3. create_bp_windows.py
    Outputs a tab-separated dataset in the format:
        chrStart  chrEnd  chrom_state  e2f4_motif_score  e2f6_motif_score  dnase_score  chipseq_peak
    chrStart, chrEnd -> integers
    chrom_state -> an integer between [1, 7], both inclusive
    e2f4_motif_score, e2f6_motif_score, dnase_score -> floats
    chipseq_peak -> binary [0 or 1]
    In the output file, all features except chrStart and chrEnd are 0.

4. mod_chrom.py
    Modifies the chromatin state. Input is a BED file.

5. mod_motif.py
    Modifies the E2F4 and E2F6 motif score values. Input is a GFF file.

6. mod_dnase_score.py
    Modifies the DNASE score. Input is a narrowPeak file.

7. mod_peak.py
    Modifies the peak values. Input is a tsv file.

The dataset created has an imbalanced class distribution (99% 0s and 1% 1s). It also has many duplicate instances. To change the class distribution or to clean up the data, proceed further. Else, stop.

8. dat2csv.py
    Creates a csv file from the previous output in the format:
        chrom_state,e2f4_motif_score,e2f6_motif_score,dnase_score,chipseq_peak
    [Optional] Now, we can can apply the SMOTE algorithm to change the class distribution. Use the Weka Software to apply SMOTE.

9. uniq.py
    Creates a csv file containing only the unique instances from the previous output file.

10. rm_ambiguous.py
    Removes all the ambiguous instances eg.
        7,8.872,0,0.0574,yes
        7,8.872,0,0.0574,no
    Instances of such type having class label as 'yes' are removed.
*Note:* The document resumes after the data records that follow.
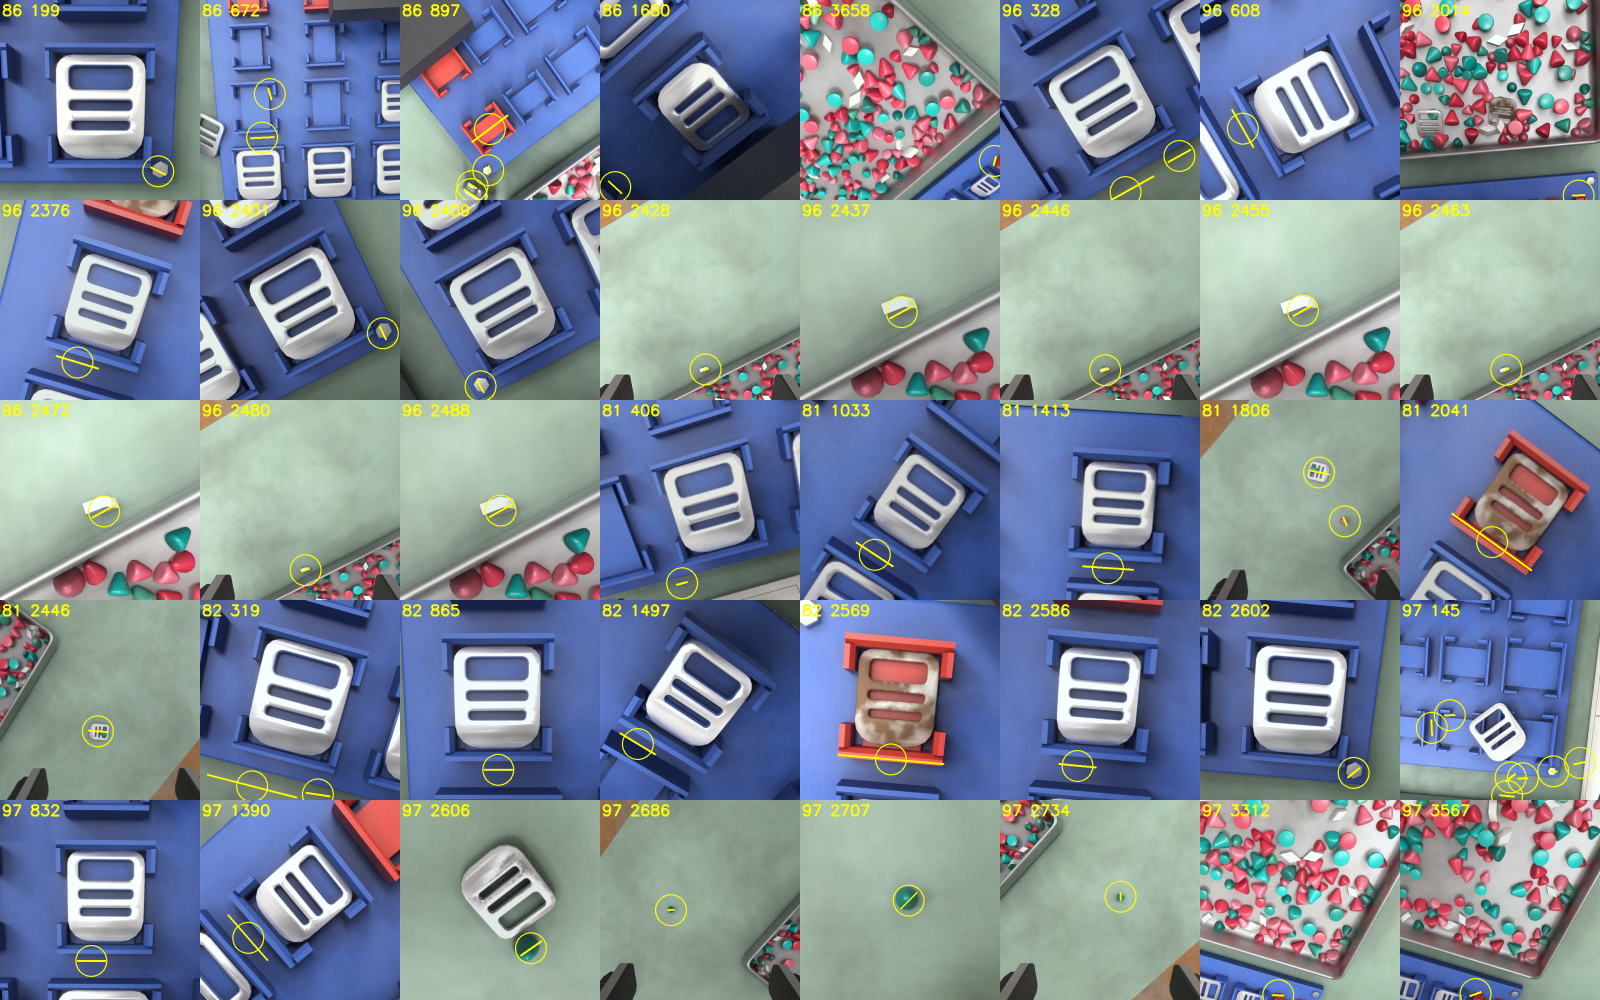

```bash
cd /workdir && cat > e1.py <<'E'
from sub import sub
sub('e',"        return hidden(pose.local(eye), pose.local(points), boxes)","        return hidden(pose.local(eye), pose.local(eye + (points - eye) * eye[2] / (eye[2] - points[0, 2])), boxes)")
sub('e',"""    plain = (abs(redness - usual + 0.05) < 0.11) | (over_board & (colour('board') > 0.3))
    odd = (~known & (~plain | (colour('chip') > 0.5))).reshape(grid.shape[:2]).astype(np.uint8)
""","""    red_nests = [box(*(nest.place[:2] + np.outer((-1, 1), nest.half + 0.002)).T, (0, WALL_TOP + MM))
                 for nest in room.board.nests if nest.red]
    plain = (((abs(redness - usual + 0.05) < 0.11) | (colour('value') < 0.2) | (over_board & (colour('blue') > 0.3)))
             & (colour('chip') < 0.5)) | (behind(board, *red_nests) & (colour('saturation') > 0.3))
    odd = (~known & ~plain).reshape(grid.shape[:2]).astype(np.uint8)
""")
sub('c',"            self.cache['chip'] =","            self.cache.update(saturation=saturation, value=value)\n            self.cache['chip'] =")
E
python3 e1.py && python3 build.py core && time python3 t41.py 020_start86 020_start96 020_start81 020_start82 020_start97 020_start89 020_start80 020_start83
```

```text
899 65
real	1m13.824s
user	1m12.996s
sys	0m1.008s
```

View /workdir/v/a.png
11. [Optional] Now, we can can apply the SMOTE algorithm to change the class distribution. Use the Weka Software to apply SMOTE.

12. ffnn_train.py
    Train the Feed Forward Neural Network model.
    Tune the hyperparameters to get the best accuracy, precision and recall.
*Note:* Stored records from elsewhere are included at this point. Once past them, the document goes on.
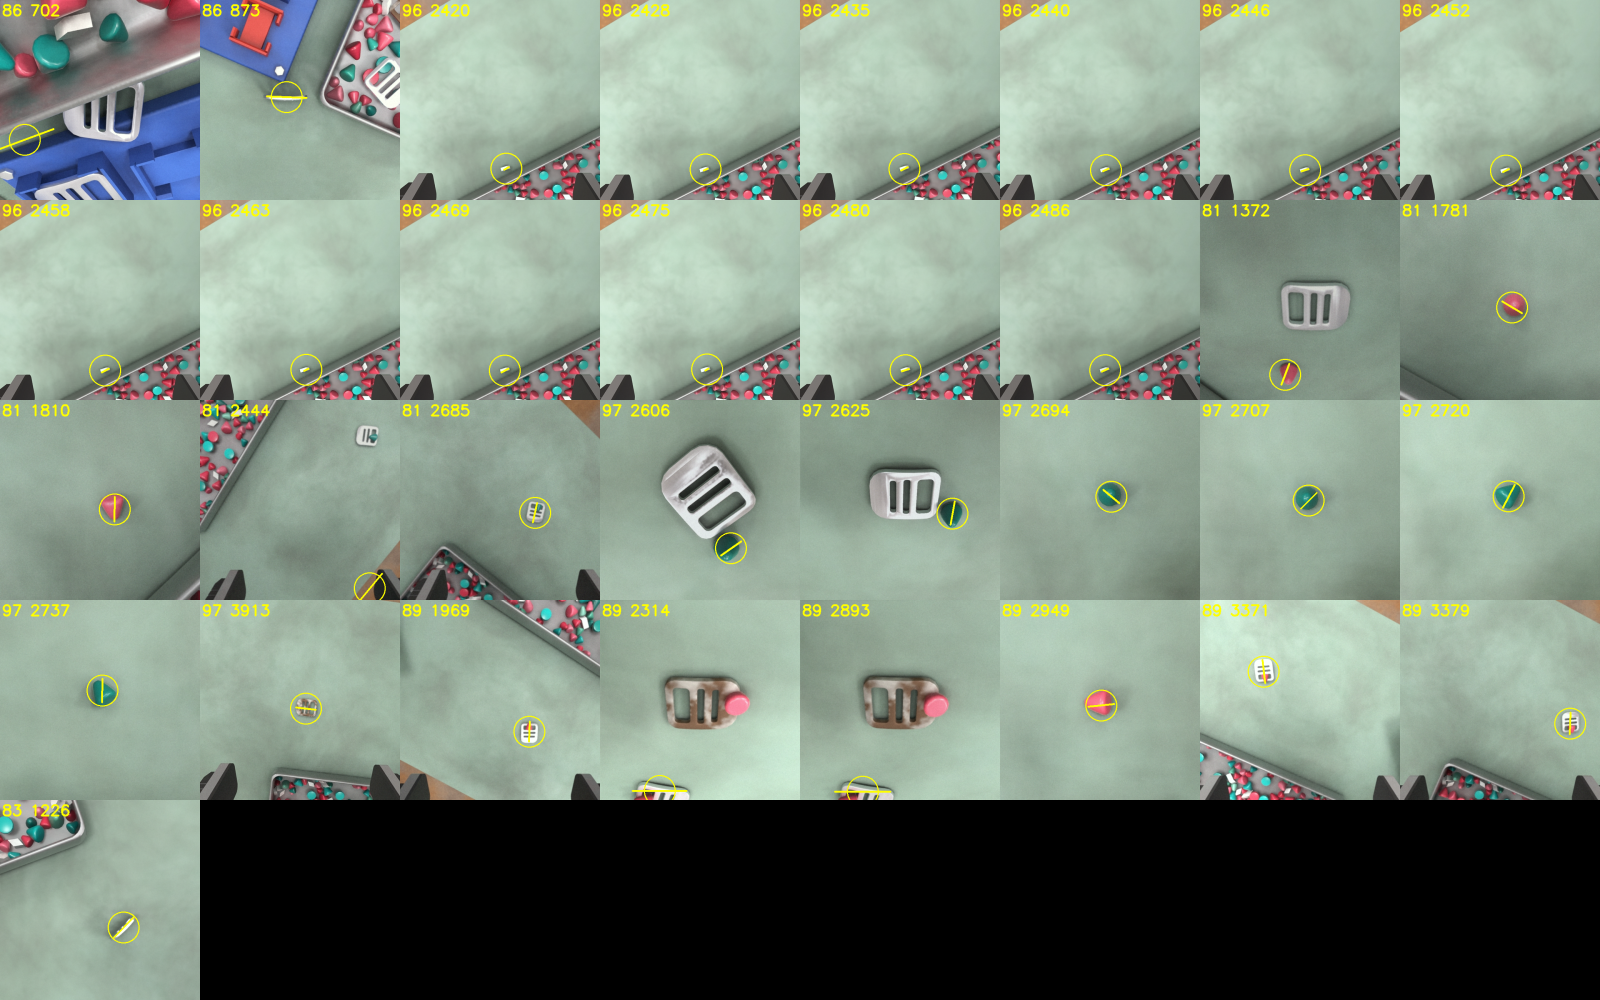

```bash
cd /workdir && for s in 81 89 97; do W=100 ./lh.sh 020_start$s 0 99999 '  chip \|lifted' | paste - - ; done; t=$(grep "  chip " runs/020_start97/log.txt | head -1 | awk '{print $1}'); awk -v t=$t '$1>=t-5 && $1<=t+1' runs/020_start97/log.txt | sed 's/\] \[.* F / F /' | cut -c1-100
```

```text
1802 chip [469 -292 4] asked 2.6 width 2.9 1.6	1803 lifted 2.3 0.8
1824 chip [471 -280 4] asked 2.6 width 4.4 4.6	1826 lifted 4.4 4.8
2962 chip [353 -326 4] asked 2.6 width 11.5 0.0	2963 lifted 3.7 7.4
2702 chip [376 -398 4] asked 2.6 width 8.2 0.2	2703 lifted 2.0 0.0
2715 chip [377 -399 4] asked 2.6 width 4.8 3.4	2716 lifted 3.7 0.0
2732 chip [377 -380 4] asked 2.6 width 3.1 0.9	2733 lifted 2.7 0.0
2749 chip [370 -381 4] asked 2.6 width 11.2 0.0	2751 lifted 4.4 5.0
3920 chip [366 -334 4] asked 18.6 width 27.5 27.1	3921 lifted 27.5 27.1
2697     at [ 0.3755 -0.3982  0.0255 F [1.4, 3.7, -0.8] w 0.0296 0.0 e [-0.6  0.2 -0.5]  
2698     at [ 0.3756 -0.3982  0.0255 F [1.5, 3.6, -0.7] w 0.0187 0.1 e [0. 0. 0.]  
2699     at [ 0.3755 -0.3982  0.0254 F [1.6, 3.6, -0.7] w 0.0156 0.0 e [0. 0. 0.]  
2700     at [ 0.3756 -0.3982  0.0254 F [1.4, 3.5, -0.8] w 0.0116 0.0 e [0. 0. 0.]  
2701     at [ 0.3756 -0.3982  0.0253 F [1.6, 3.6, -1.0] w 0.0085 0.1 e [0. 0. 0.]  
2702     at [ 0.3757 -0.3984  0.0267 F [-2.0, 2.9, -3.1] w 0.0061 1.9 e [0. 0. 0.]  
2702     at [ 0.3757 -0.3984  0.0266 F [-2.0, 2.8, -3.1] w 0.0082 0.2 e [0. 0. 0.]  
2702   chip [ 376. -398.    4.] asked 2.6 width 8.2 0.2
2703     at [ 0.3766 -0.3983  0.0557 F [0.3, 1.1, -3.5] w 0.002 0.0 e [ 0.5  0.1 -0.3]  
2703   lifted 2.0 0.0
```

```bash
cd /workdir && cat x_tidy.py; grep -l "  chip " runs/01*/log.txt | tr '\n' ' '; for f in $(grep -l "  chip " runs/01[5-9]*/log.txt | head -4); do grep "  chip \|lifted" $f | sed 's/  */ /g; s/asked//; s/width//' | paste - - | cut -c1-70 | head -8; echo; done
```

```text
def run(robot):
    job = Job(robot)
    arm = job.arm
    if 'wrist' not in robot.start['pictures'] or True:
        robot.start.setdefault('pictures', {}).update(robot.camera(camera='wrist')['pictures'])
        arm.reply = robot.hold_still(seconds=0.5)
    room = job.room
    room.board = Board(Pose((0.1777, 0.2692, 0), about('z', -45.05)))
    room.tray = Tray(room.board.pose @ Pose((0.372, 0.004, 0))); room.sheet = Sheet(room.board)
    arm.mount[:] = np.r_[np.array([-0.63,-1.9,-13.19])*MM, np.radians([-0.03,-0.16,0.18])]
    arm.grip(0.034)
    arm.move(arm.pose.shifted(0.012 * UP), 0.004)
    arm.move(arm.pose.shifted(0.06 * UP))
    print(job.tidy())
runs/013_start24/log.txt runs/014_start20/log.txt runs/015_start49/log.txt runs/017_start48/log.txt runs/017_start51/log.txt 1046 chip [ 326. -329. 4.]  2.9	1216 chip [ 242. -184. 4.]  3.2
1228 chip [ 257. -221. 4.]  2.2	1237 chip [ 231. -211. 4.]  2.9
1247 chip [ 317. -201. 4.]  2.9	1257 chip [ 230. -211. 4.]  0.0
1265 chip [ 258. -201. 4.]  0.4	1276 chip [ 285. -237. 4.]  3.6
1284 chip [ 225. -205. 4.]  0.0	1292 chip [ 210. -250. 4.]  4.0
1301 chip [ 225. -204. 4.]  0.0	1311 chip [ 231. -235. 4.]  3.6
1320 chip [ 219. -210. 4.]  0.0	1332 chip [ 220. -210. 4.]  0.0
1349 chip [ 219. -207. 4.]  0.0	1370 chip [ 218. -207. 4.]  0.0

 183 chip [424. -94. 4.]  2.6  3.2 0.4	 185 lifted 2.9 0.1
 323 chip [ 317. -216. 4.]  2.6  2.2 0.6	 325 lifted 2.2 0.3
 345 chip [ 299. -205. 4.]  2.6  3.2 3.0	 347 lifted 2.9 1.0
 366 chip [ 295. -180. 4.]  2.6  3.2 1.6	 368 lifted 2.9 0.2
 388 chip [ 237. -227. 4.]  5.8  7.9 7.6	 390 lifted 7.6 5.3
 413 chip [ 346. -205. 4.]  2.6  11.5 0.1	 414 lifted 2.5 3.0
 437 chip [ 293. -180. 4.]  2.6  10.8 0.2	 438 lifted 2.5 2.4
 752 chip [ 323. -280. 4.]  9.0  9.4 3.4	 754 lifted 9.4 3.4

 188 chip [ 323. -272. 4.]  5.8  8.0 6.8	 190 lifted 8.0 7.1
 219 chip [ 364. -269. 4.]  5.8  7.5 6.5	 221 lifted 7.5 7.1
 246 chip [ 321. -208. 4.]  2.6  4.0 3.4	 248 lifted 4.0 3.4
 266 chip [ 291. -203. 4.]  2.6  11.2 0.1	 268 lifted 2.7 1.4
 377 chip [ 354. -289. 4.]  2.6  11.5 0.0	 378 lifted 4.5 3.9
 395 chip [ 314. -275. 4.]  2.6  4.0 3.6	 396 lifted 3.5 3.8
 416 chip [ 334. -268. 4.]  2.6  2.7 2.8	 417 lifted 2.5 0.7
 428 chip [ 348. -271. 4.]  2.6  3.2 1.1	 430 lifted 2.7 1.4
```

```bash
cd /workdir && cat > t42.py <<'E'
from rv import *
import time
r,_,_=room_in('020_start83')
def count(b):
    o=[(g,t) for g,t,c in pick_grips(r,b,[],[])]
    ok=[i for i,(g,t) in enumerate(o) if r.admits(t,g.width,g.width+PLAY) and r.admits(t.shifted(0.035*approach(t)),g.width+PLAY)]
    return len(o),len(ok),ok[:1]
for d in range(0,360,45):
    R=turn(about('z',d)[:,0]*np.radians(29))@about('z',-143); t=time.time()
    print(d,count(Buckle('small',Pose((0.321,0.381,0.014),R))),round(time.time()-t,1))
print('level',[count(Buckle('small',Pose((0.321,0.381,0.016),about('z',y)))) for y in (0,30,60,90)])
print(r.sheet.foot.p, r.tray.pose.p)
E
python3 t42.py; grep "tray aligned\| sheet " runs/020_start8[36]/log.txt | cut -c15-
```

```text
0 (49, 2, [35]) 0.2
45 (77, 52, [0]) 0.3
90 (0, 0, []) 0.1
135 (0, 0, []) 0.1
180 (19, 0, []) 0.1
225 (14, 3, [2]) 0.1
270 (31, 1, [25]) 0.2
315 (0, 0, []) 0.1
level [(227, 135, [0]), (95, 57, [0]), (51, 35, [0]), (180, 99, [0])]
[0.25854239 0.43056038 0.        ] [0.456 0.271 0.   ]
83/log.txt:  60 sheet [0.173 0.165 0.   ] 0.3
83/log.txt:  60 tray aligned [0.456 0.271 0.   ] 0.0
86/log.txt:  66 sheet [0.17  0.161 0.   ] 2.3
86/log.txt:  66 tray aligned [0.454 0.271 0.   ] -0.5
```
    Setting the `cw` (class_weight):
        Count the number of 'no's and 'yes's in the final dataset.
        For example, if there are 1000000 no's and 10 yes's, `cw` will be:
        cw = {0:100000, 1:1} (The keys of this dictionary are the class labels and the corresponding values are the class weights)
    
    This file has options to change the input file format (.dat or .csv), save the learnt model and save the precision-recall values at different thresholds to a file.

13. ffnn_test.py
    Test the Feed Forward Neural Network model.
    It has options to change the input file format (.dat or .csv), show predictions and save them to a file and save the precision recall values to a file.

14. [optional] model.py
    This file has the LSTM Neural Network model.
    The above described options are also available in this file.

15. prc.py
    Plot the precision recall curve. Inputs are arrays of precision and recall values.

16. auprc.r
    Calculates the auPRC, given arrays of precision and recall values. Note: The recall values have to be in ascending order.